Осязаемая реальность - страница 8




Юность кончалась быстро, как сладкая газировка. Все, кто порхал, приземлялись, устраивались, мастерили гнездовища из ломаных веток, пуха и перьев. Сравнивали высоту убежищ, таскали чужие стройматериалы, обучались птичьей лжи – легкой, колючей, бессмысленной.


А Герда просыпалась утром, одевалась и шла на службу, по-прежнему не поднимая головы и считая трещинки под ногами.

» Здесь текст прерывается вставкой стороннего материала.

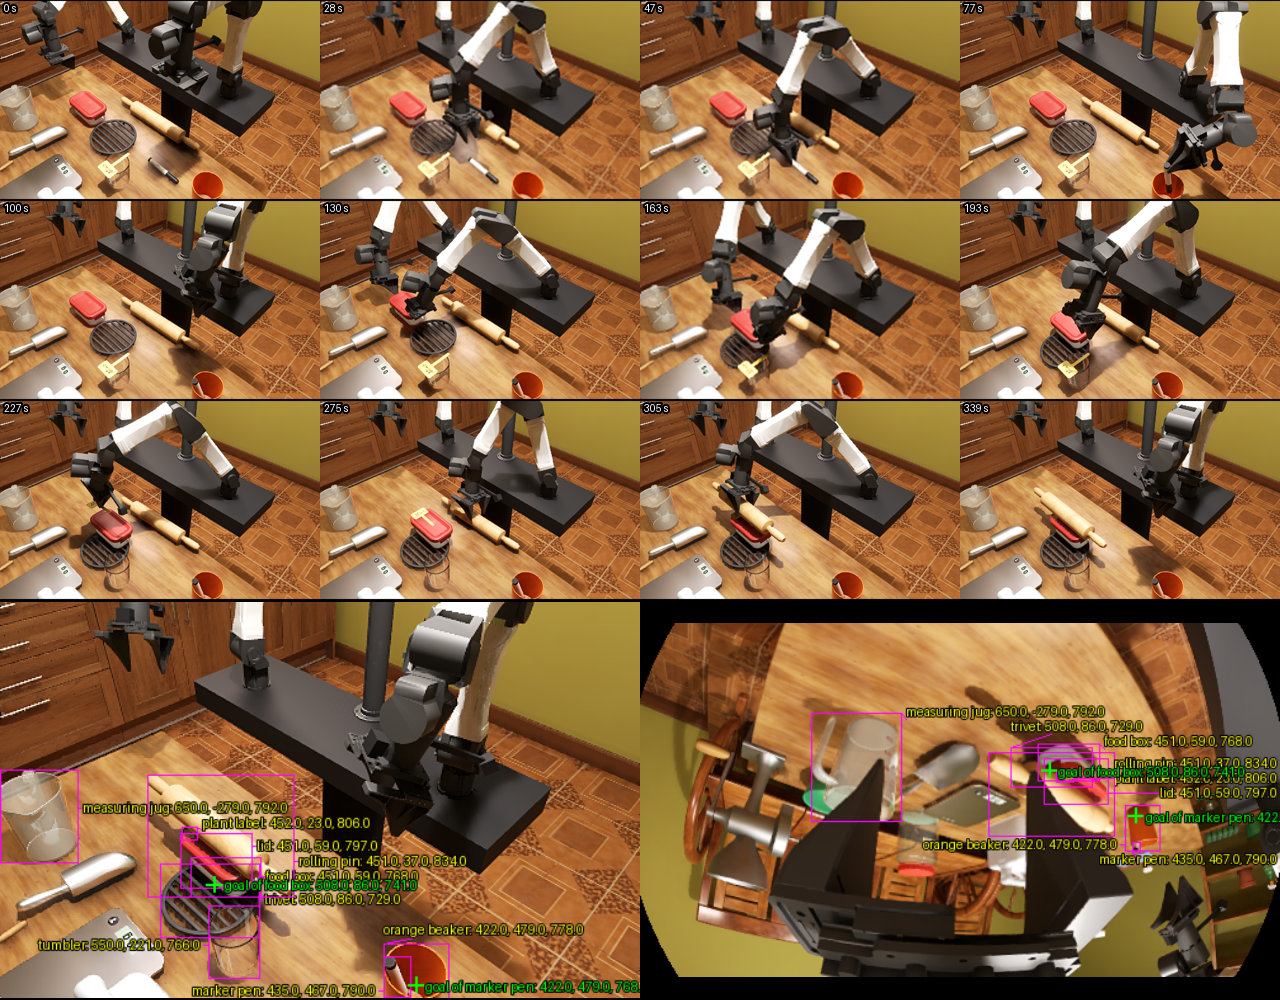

Игра прекратилась внезапно: город устелили брусчаткой, мелкой, размером вполовину Гердиной туфельки. От серых квадратиков Герду тошнило – пришлось поднять глаза и оглядеться.


Оказалось, что женская жизнь, бодро кипящая вокруг, вся состояла из греха и несбыточной надежды на счастье. Грехами считались: порченая пища, сон с накрашенным лицом, дешевые лифчики, поношенная обувь и старость – самый страшный, самый неотмолимый грех.


Покорно признав себя грешницей – от дорогого белья было стыдно, а молоко в холодильнике упрямо скисало – Герда принялась бороться с собственным телом, так и норовившем состариться. Руки, туловище, сухие пятки – вот это все неудобное, неловкое, живое, требовало ухода и ограничения. Герда купила крем для ног, стала вставать пораньше и пыталась вырастить на себе жесткий панцирь из рельефных мышц – коврик из детского одеяльца, наклон, наклон, приседание, а вместо гантелек— пластиковые бутылки с водой. Панцирь не появился ни через день, ни через два, адски болели бока, а одеяльце пахло кошкой. Герда, вздохнув, оставила мечты о безгрешном рельефе и просто старалась не замечать себя – это просто, если носить плотную юбку достойной длины и квадратный жакет с плоскими пуговицами.


Но однажды на улице Герду остановил один дурак. Он очень не любил птичьих повадок в человечьем обличье – суеты, пощелкивания клювом и прыжков, поэтому ему пришлась по душе Гердина неопределенность, безыинтригующий наряд и тихий ход. Знакомиться он не умел, но отчего-то вечером они уже сидели в Гердиной кухне, осторожно трогая хрустальные бокалы – дурак где-то читал, что дамы любят красное вино.


Мама всегда твердила дураку – не доверяй узко губым женщинам – они прячут продукты и бьют домашних животных, и он все пытался рассмотреть, какие у Герды губы. А она молчала, отворачивалась и думала – вот дурак, чего он так смотрит.


А потом вдруг оказалось, что у Герды есть не только туловище и пятки, но много всего такого, о чем не говорят вслух. И губы у Герды оказались вполне приличные – и это даже дураку было понятно.


Когда совсем стемнело и вино было выпито, дурак долго рассказывал Герде о женской красоте – он немного повернутый был на этом вопросе. Он говорил, что красота бьет наотмашь, оставляя солнечные пятна на обороте глаз, ослепительные отпечатки неуловимого и живого. Он говорил, что красота – это откровение – новое лицо, дышащее свежестью, обещающее все объяснить, открыть все тайны поросших временем камней, плотных океанских глубин и пламенного сердца земли.


Герда не совсем понимала, о чем это он. Запутанные слова цеплялись друг за друга тонкими лапками, падали мягкими ивовыми ветками, разбегались асфальтовыми трещинками – и Герда уснула, напрочь забыв о накрашенных ресницах.

Лишние слёзы

Женщины были с самого начала – запахами, песнями, медленными разговорами. Женщины были звоном посуды, чем-то льющимся и звенящим, легким теплом ситца, душной нежностью фланели. Женщины отвечали за вкус и цвет, заслоняли телом от темноты, грели его лицо руками, если было страшно или больно.